Gretchen led me upstairs. I sat on the edge of the bed. Ethan stirred, rolled over.

“Ethan,” I whispered, touching his shoulder gently. “Ethan.”

He opened his eyes slowly, blinked a couple of times to adjust for the light spilling in from the hall.

“Hi, Dad,” he said.

“Time to go,” I said.

“Back to our house?” he said hopefully.

“Not for a while yet,” I said. Maybe never. “Probably Nana and Poppa’s. But I’m going to be with you.”

I pulled back the covers. He was still dressed, his shoes on the floor next to the bed.

“I didn’t have any pajamas for him,” Gretchen said apologetically.

I nodded. As I helped Ethan sit up, Gretchen handed me his shoes. While I was slipping them on his feet and securing them with the Velcro straps, he said, “That’s Aunt Gretchen.”

“That’s right,” I said.

“She picked me up at Nana’s.”

“I hear she made you macaroni and cheese.”

“Yup.”

Once I had his shoes on, I picked him up, let him rest his head on my shoulder, and went back downstairs.

“I hope Horace will be okay,” I said as Gretchen opened the door for me.

“Thank you,” she said. “But you just worry about your boy.” She patted Ethan on the head. “Bye-bye.”

“Bye, Aunt Gretchen,” he said, rubbing his eyes.

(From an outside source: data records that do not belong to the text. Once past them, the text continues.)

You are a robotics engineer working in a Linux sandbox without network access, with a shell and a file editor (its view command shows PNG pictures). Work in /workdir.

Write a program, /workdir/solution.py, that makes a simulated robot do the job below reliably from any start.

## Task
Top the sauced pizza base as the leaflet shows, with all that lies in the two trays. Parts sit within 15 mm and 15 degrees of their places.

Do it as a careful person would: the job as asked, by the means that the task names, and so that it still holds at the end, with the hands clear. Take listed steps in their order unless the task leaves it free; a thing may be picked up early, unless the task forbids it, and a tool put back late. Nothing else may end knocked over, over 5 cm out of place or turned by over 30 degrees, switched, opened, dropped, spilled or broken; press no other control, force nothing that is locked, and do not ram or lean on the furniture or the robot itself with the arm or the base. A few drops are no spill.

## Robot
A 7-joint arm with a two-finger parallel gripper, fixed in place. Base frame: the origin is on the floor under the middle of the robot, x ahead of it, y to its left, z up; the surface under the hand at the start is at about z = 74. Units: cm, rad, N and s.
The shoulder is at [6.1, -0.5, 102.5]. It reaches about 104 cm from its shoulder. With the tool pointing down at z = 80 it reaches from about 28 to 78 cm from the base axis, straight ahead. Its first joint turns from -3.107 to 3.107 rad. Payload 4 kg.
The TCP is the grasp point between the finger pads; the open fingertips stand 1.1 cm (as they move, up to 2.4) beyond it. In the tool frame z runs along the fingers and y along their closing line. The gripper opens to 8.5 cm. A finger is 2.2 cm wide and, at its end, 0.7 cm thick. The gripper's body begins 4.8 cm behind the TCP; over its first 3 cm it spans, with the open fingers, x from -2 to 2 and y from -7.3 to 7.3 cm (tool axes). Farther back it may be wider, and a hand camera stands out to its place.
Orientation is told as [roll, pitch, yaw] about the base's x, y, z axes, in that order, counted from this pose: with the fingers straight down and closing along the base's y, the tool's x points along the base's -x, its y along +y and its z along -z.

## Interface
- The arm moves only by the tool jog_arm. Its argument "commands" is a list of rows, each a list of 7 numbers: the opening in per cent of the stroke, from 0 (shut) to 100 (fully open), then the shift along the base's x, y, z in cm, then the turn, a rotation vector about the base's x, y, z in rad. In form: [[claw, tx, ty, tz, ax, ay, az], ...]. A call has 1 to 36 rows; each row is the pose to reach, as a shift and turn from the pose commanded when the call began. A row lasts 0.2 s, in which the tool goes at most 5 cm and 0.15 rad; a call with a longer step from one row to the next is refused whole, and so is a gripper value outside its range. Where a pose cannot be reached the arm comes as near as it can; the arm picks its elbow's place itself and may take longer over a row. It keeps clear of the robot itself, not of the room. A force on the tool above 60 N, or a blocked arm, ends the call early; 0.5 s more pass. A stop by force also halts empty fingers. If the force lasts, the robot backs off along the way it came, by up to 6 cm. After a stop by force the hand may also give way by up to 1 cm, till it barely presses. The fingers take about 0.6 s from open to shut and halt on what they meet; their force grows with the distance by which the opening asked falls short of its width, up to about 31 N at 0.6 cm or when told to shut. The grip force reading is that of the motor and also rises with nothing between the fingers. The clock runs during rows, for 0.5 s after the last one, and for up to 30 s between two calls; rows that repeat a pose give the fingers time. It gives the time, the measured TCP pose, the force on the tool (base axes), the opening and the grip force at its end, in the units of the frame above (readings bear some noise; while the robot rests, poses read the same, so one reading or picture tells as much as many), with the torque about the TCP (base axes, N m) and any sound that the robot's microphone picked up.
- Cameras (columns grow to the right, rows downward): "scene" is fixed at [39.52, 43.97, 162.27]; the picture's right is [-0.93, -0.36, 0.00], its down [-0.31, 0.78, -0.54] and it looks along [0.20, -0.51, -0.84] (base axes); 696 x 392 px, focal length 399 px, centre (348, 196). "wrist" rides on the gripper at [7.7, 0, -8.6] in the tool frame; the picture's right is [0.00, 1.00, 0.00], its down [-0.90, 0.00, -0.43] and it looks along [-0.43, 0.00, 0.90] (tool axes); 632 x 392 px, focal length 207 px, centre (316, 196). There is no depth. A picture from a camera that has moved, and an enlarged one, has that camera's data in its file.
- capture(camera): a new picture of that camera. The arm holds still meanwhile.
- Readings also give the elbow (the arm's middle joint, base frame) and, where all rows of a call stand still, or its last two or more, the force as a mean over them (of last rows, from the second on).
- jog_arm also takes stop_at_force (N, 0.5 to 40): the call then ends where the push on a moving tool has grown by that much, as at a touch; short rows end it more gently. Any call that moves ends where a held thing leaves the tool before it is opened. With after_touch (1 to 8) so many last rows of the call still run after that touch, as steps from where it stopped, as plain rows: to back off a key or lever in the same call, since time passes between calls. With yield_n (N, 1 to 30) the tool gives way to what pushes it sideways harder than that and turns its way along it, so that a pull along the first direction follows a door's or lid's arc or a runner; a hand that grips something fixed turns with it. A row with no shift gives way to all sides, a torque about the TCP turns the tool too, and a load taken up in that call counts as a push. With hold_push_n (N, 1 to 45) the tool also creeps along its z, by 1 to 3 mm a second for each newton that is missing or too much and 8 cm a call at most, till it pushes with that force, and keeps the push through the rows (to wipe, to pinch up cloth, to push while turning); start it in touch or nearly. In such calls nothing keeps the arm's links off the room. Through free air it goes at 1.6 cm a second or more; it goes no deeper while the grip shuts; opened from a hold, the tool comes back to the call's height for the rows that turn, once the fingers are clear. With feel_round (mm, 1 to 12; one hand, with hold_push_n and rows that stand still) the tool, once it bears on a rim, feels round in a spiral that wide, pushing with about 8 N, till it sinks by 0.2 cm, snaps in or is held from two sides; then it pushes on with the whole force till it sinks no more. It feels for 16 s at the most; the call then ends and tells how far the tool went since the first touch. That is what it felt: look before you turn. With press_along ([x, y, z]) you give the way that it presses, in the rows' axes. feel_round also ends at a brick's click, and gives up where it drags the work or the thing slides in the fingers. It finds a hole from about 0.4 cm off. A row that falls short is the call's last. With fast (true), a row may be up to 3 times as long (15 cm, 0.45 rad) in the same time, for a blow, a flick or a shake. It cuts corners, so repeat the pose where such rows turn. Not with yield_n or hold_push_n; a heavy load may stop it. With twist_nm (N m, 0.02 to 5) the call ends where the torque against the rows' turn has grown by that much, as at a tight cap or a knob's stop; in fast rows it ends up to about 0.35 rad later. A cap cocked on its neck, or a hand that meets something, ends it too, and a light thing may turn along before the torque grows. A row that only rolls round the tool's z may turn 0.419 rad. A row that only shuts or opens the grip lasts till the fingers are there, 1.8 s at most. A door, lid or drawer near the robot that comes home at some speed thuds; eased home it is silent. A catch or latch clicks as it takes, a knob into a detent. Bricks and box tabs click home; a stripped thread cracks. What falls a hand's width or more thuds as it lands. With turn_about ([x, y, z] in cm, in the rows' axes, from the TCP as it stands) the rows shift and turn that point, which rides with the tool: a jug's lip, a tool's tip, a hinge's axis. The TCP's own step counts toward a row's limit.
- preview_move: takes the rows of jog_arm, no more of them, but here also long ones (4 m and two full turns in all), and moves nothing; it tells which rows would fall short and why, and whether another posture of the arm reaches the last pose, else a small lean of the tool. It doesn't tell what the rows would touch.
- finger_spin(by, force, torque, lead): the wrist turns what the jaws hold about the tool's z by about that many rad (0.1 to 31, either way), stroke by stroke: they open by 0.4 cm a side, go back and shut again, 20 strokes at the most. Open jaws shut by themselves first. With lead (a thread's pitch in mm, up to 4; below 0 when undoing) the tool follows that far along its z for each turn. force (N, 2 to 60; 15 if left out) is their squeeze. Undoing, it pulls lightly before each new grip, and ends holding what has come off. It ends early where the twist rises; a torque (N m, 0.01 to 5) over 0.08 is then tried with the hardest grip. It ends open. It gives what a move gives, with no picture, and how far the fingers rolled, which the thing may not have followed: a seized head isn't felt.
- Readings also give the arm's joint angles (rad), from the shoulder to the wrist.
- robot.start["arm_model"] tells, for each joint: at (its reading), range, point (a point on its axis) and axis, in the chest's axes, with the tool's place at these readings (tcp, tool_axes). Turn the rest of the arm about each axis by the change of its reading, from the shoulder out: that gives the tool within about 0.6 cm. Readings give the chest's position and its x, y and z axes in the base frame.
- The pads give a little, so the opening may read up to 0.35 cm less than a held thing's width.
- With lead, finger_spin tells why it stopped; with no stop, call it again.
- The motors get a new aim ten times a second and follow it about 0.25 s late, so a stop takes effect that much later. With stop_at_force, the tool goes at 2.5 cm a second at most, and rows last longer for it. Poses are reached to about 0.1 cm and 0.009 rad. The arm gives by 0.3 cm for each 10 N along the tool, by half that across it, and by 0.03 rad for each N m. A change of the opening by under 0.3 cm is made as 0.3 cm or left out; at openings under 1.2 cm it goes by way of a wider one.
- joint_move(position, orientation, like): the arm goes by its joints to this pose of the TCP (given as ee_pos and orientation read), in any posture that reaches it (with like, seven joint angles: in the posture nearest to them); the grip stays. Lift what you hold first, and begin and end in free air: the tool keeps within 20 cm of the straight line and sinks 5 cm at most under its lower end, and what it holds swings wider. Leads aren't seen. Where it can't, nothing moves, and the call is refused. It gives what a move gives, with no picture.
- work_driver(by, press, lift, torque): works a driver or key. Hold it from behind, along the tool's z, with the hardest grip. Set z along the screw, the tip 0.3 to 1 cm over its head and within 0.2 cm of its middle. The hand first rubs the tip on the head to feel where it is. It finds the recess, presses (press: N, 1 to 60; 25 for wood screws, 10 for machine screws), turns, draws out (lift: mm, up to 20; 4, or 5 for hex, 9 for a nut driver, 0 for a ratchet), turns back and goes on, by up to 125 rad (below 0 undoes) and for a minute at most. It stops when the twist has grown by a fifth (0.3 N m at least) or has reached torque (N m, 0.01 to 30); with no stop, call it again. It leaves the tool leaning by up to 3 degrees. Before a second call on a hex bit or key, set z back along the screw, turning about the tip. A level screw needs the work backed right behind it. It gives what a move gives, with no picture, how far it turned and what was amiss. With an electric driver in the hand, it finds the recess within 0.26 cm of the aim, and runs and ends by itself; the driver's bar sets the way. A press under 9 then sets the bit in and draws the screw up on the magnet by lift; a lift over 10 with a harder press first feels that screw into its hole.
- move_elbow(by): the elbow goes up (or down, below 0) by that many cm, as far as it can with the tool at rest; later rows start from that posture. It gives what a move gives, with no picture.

I carried him to Dad’s car and belted him into the safety seat in the back. I was about to turn the key when Ethan asked, “Did you find Mommy?”

“Yes,” I said.

“Is she home?” he asked.

I took my hand away from the key, got out of the front seat and into the back. I closed the door behind me and snuggled in close to Ethan, taking his hands into mine.

“No,” I said. “She’s gone away. She won’t be coming back to us. But you have to know she loves you more than life itself.”

“Is she mad at me?” he asked.

“No, of course not,” I said. “She could never be mad at you.” I paused, then found the words I wanted. “The last thing she did, she did for you.”

Ethan nodded tiredly, cried a little, then yawned and fell back asleep. I kept holding him. We were still there like that when the sun came up.